In his testimony to the jury, Sambor - called as a witness by the plaintiffs, as federal civil court rules permit - testified that he had heard reports all during the day-long siege that MOVE snipers were firing from atop the MOVE rowhouse.

Sambor said he feared that the bunker's vantage point would permit MOVE members to shoot civilians on nearby streets, not that MOVE had actually done that.

Sambor said he could not recall when a MOVE sniper had last fired from the bunker. The plaintiffs have presented evidence that the scene was essentially quiet for many hours that day, the firing from a furious early-morning gun battle having stopped.

Africa told jurors that the bunker had no interior hatch and that to get to it, MOVE members had to climb out a hole in the middle of the roof, some distance from the bunker. The implication was that no MOVE snipers were in the structure because they could not reach it without exposing themselves to police gunfire.

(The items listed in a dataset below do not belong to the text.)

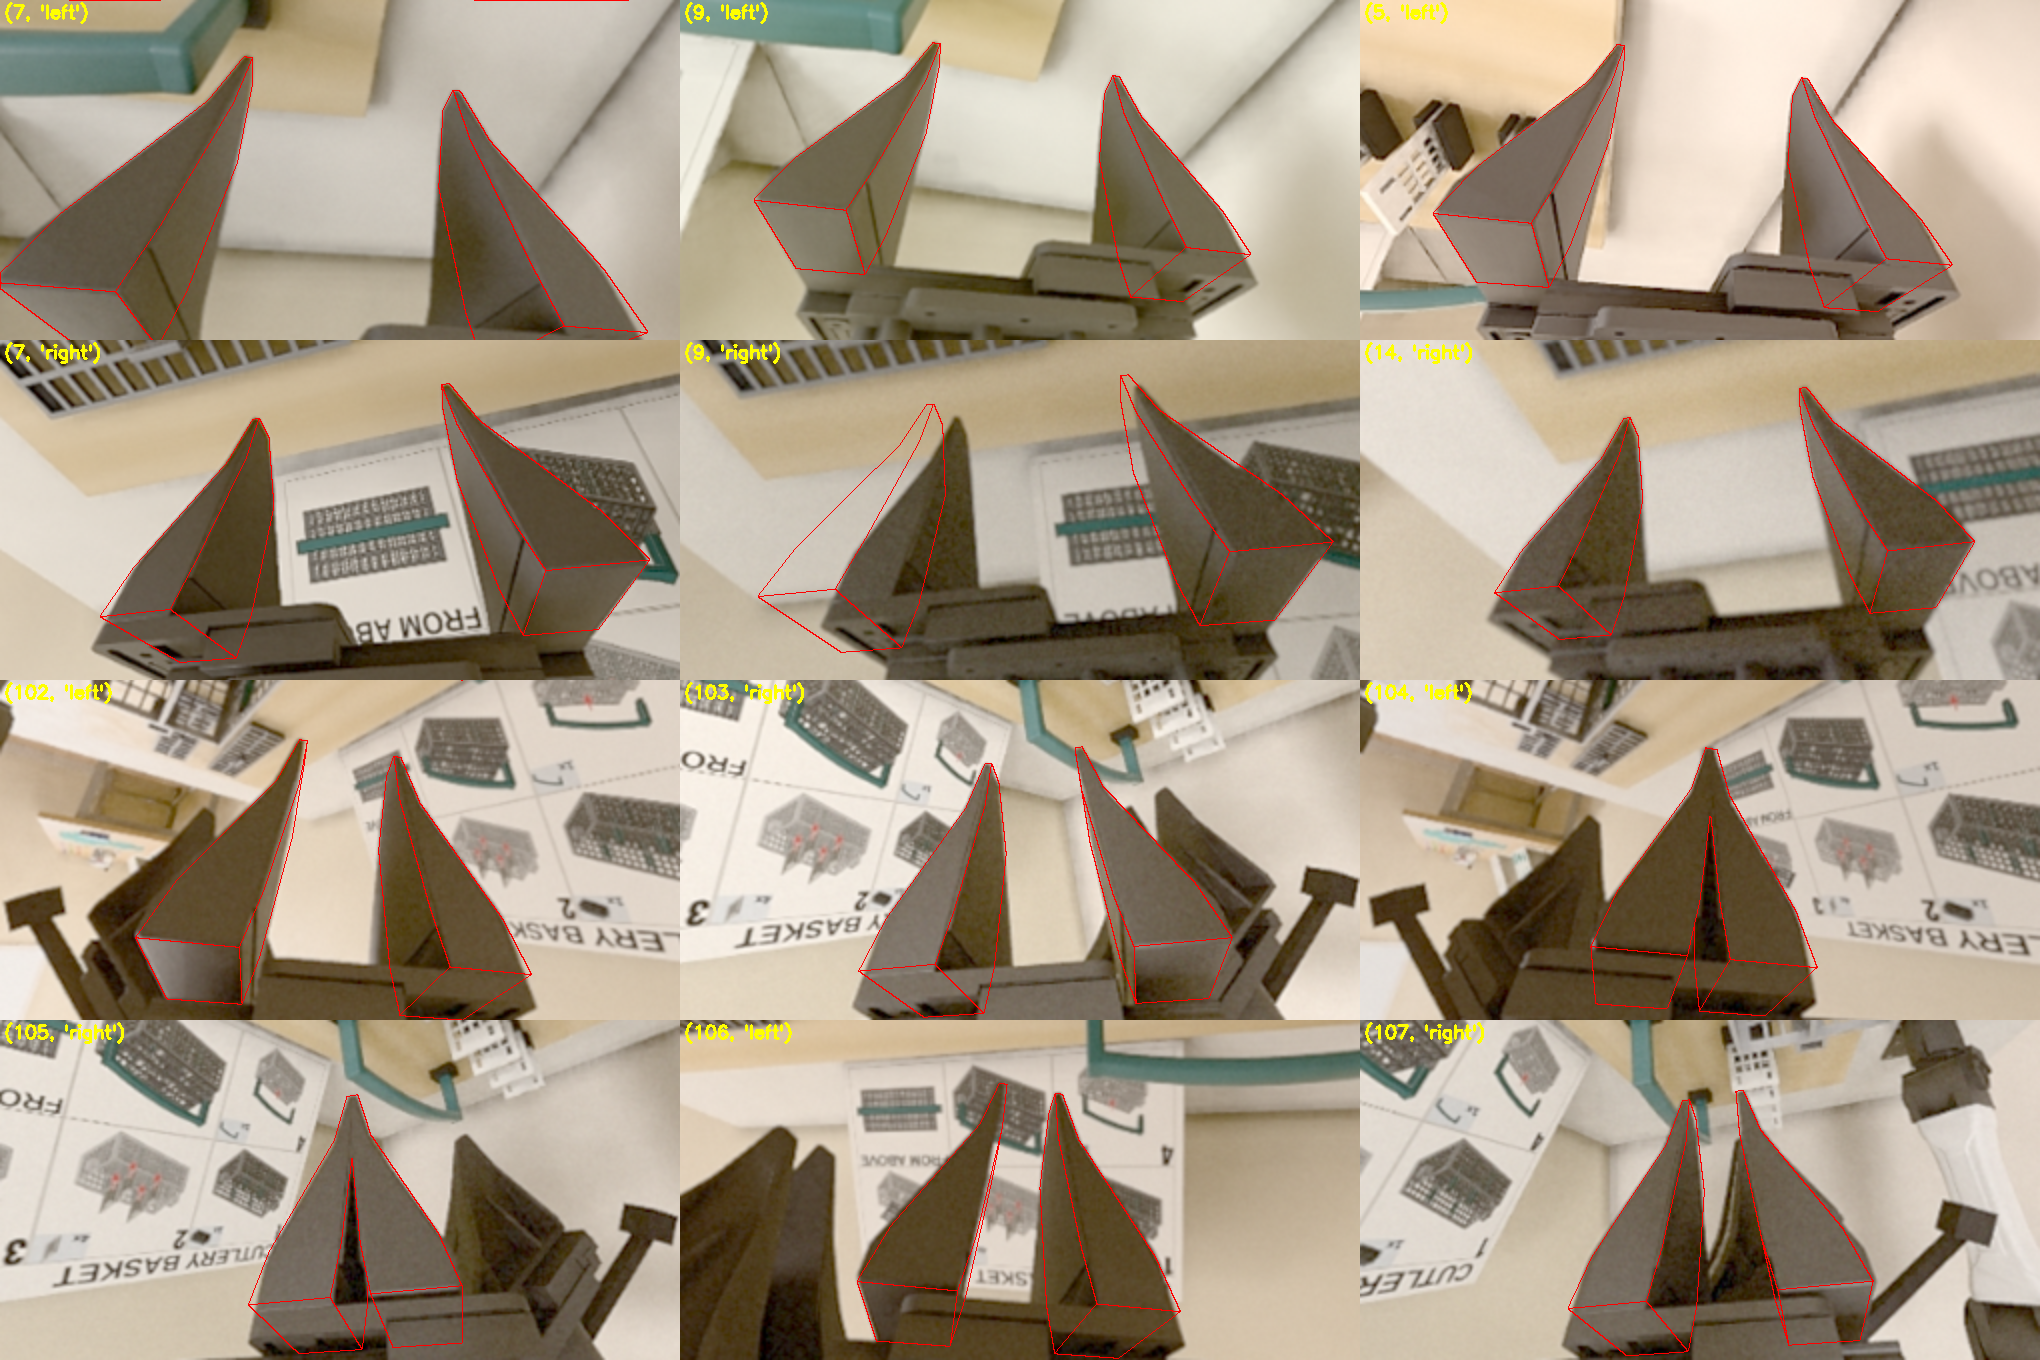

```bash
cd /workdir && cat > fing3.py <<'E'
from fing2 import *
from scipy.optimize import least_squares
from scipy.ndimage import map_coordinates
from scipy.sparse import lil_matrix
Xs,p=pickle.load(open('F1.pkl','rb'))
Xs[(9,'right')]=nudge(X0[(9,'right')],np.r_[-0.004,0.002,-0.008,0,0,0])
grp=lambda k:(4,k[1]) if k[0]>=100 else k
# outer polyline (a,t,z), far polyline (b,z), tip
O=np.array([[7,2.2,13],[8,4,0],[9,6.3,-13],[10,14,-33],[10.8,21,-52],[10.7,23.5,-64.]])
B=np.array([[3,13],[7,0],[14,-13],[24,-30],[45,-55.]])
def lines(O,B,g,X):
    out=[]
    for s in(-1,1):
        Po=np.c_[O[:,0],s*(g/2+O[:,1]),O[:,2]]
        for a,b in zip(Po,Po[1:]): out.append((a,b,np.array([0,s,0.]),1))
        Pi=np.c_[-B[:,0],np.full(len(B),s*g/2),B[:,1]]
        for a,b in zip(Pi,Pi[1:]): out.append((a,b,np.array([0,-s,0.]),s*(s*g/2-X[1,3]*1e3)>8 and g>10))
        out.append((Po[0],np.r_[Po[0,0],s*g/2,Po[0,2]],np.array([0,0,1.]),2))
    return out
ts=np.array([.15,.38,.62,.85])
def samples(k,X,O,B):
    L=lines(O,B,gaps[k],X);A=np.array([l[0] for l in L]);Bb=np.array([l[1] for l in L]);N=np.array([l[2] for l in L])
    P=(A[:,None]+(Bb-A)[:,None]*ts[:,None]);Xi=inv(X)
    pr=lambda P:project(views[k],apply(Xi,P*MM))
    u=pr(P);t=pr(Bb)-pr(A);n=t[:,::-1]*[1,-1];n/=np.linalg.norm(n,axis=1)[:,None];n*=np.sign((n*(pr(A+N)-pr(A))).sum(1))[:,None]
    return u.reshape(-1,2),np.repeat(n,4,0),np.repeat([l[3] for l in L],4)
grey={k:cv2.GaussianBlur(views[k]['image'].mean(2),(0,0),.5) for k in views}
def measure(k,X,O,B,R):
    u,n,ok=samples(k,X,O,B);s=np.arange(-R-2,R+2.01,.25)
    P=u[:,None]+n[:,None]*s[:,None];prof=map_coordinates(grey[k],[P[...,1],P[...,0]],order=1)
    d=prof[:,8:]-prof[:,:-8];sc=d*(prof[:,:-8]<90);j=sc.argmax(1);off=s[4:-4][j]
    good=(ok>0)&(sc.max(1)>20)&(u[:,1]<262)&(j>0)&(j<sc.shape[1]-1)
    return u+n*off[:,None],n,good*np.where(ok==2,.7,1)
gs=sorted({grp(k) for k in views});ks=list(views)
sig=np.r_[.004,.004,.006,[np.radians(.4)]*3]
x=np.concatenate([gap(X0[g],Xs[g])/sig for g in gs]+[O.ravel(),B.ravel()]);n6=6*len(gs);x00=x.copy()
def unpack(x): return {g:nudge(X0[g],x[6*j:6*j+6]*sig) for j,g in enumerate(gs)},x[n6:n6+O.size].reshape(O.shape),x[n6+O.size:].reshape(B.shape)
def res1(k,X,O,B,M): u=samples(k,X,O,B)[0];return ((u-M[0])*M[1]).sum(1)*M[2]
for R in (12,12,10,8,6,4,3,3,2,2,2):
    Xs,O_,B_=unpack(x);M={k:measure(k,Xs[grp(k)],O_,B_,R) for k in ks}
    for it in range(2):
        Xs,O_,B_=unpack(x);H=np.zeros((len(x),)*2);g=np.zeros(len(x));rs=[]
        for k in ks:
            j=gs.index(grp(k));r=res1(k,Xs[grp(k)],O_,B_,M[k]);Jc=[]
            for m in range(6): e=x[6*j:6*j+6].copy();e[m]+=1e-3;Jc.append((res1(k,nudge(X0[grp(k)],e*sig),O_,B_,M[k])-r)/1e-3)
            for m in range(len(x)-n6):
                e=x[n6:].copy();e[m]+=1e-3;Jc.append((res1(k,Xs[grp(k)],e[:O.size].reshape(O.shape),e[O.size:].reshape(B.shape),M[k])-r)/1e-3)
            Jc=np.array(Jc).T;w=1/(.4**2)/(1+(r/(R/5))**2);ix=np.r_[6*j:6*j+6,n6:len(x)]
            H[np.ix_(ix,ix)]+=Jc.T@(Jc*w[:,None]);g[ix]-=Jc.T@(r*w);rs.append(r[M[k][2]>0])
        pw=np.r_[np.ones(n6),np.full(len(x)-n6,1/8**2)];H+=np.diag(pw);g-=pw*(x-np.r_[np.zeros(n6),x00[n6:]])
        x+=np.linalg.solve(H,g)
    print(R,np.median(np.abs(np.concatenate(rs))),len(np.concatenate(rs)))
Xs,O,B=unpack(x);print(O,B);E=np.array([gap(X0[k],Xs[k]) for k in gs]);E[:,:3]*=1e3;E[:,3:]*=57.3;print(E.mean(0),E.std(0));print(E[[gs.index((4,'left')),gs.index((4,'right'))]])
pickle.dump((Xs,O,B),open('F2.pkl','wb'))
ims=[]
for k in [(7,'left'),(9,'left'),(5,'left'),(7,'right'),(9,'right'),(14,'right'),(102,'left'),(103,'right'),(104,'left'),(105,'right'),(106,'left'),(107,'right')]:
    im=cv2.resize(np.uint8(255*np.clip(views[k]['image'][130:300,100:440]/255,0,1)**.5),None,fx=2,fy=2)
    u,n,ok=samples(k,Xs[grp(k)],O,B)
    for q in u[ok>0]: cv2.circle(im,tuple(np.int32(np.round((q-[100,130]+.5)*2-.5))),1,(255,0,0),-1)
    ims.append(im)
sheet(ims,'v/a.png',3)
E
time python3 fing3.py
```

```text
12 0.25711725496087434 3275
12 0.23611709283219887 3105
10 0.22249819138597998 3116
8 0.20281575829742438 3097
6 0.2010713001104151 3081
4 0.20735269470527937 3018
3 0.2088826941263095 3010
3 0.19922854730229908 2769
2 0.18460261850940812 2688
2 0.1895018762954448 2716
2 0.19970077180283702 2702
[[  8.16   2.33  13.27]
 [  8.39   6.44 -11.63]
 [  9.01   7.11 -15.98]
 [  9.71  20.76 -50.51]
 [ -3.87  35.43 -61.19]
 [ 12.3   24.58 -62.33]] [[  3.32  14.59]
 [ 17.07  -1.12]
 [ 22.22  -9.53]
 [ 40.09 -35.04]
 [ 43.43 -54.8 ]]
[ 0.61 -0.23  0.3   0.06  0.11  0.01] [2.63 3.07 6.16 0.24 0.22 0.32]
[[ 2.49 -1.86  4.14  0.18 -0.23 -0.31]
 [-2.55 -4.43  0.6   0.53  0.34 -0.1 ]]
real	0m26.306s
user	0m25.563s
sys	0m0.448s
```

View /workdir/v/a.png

Dennis said police should have deduced the lack of an interior hatch. ``Isn't surveillance supposed to provide that sort of information?'' he asked outside court.

``It wasn't the kind of threat that police would have you believe,'' Dennis said of the bunker.

Sambor's lawyer, John W. Morris, said only an X-ray machine could have given police assurances that the bunker was indeed harmless. And they had no such device on May 13, 1985.